Die Reaktion der internationalen Staatengemeinschaft? Null. Schließlich war Angreifer Saddam Hussein damals ein Verbündeter des Westens im Kampf gegen den verhassten Ayatollah Ruhollah Khomeini. Bei einem Gasangriff von Saddams Truppen auf die kurdische Stadt Halabja im Jahr 1988 starben zwischen 3200 und 5000 Menschen. Internationale Reaktion: wieder null. In einer ersten Reaktion machten die USA sogar das Opfer Iran für den Angriff verantwortlich, eine Verurteilung im UN-Sicherheitsrat scheiterte am Veto der Vereinigten Staaten und den Enthaltungen unter anderem von Großbritannien und Frankreich.

Es ist erfreulich, dass die USA dieses Mal nicht wegschauen wollen. Und es ist auch erfreulich, dass US-Präsident Barack Obama nicht sofort die Bomber und Marschflugkörper losschickte, sondern offenbar Artikel I, Kapitel 8, Paragraf 11 der US-Verfassung gelesen hat, der dem US-Kongress das Recht, Kriege zu erklären, vorbehält.
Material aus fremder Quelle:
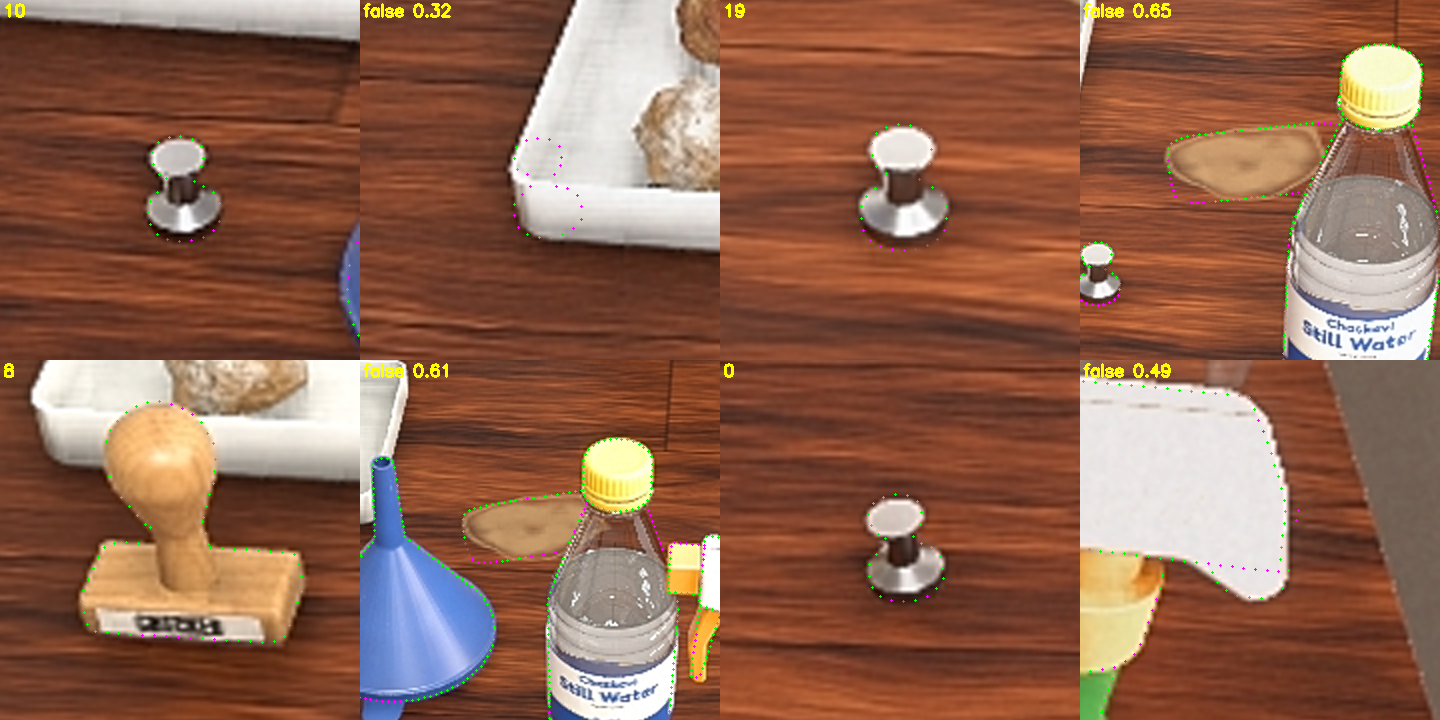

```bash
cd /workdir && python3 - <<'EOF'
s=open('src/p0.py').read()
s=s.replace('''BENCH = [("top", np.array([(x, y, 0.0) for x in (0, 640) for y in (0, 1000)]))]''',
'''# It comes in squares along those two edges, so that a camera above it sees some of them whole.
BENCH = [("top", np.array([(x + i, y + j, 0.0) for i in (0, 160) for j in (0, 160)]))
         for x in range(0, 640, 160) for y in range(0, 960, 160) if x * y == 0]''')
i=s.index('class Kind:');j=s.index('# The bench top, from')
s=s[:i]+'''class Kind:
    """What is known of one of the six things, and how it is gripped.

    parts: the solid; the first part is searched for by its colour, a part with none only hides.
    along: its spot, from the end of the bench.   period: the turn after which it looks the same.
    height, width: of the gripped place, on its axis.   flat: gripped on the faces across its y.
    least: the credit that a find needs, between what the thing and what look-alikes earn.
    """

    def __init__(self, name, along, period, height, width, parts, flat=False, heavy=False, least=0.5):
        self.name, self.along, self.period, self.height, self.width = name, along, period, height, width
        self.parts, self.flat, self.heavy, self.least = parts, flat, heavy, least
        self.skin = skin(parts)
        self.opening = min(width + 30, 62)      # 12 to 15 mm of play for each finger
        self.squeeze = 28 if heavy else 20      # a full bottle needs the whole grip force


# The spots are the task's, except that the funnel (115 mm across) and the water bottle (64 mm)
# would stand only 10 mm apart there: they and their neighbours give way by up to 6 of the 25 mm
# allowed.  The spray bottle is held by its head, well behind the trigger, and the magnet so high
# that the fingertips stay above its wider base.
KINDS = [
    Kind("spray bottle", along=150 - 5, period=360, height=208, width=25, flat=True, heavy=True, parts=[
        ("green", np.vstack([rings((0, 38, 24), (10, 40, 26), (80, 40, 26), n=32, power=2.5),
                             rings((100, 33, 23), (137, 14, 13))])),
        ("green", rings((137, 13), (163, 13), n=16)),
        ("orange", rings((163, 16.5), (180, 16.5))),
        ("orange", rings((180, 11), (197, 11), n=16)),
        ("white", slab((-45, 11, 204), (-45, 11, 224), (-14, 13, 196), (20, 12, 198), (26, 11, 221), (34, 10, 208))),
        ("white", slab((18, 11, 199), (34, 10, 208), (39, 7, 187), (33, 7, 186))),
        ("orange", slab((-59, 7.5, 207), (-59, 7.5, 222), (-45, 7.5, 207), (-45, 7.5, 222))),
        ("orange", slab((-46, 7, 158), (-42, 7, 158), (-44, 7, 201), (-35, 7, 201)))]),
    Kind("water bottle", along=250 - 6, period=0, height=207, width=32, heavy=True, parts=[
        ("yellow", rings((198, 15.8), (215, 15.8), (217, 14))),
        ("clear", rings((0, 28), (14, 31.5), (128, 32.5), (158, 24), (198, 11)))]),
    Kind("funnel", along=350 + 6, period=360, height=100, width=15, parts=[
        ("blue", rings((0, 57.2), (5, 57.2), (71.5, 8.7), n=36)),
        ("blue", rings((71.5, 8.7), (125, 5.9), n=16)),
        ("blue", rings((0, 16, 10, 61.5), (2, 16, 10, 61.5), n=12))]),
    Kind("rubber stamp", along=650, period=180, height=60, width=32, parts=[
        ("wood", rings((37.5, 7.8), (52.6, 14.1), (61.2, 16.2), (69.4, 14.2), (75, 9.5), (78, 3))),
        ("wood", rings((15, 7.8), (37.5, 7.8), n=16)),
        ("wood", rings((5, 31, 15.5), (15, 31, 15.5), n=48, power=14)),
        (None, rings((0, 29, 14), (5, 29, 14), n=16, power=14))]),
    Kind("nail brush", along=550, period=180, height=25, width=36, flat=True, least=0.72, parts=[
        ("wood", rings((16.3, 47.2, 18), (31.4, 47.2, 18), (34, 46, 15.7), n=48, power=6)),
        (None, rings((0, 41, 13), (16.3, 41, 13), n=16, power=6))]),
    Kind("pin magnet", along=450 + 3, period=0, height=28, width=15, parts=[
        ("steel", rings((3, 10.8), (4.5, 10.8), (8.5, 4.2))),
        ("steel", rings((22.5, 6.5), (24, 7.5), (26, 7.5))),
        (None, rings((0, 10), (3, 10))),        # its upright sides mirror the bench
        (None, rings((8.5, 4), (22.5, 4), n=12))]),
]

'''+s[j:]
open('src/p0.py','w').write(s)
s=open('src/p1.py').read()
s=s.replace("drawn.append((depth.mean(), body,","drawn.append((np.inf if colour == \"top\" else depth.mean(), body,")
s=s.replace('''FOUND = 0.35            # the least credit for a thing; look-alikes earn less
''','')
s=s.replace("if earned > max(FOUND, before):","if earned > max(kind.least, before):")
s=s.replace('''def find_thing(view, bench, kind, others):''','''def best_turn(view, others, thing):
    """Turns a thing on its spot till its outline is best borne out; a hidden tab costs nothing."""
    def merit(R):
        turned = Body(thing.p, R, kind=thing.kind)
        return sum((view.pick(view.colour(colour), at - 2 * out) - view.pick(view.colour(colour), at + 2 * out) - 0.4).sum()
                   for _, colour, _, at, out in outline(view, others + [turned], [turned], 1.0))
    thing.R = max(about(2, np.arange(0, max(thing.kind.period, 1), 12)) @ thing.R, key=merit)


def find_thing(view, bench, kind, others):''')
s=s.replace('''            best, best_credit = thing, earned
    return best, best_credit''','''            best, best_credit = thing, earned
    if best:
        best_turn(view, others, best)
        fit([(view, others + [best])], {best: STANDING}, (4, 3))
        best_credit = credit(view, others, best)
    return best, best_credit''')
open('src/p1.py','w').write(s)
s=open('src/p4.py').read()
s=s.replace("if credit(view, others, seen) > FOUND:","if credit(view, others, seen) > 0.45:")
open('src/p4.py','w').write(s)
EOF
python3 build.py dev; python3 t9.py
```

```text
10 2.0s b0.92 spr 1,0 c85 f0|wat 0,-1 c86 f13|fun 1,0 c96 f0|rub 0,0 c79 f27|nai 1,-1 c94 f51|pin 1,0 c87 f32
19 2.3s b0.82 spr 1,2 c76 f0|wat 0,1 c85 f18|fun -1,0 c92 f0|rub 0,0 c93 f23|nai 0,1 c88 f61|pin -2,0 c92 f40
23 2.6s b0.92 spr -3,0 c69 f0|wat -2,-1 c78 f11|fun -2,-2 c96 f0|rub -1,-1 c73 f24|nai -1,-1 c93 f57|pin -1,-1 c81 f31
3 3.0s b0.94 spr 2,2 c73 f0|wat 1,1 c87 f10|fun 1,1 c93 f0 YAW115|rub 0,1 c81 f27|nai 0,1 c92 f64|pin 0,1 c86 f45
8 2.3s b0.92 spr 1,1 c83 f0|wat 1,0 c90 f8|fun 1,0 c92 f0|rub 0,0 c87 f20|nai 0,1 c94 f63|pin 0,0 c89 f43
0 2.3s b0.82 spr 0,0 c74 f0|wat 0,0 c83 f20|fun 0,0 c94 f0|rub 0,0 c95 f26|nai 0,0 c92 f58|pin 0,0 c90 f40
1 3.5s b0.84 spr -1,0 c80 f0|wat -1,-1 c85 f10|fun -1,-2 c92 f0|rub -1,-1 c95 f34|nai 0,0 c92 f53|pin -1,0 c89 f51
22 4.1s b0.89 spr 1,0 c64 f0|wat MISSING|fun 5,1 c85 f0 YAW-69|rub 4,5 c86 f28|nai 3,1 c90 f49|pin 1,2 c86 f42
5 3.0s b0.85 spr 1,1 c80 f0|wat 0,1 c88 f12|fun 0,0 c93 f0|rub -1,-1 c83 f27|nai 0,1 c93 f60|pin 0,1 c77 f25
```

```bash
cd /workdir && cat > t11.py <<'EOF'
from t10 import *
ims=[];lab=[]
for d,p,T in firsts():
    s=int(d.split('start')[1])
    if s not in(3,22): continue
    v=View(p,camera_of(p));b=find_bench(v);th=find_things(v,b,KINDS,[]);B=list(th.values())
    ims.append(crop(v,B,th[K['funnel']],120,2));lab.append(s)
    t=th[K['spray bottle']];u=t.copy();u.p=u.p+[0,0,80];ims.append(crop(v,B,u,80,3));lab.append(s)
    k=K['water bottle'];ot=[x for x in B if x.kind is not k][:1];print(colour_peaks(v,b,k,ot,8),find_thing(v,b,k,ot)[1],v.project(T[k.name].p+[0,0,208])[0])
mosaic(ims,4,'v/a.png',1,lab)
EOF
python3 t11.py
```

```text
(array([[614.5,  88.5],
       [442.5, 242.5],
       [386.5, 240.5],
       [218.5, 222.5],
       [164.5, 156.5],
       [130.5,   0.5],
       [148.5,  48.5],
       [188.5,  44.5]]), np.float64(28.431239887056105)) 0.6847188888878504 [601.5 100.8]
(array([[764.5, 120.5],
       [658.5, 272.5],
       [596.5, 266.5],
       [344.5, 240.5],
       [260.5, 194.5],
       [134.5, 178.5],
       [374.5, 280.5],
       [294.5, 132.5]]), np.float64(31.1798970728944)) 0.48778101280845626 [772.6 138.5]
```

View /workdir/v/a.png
Die nun geplante Militäraktion gegen Syrien ist nicht unumstritten, es ist also klug, den Volksvertretern die Letzt-Entscheidung zu überantworten.

Weniger erfreulich ist die Tatsache, dass Obama offenbar gewillt ist, sich über das Völkerrecht hinwegzusetzen und notfalls auch ohne Sicherheitsratsmandat loszuschlagen. Zu Recht warnt UN-Generalsekretär Ban Ki-moon vor so einem Schritt. Die USA sollten bedenken, dass sie in 20, 30 Jahren vielleicht nicht mehr unumstrittener Hegemon auf dem Planeten Erde sein werden: Ignorieren die USA wiederholt das Völkerrecht und setzten damit einen Präzedenzfall nach dem anderen, was wird die neuen Weltmächte - etwa China - daran hindern, dereinst dasselbe zu tun? Der G20-Gipfel in St. Petersburg bietet Obama eine letzte Chance, die skeptischen Vetomächte Russland und China mit ins Boot zu holen.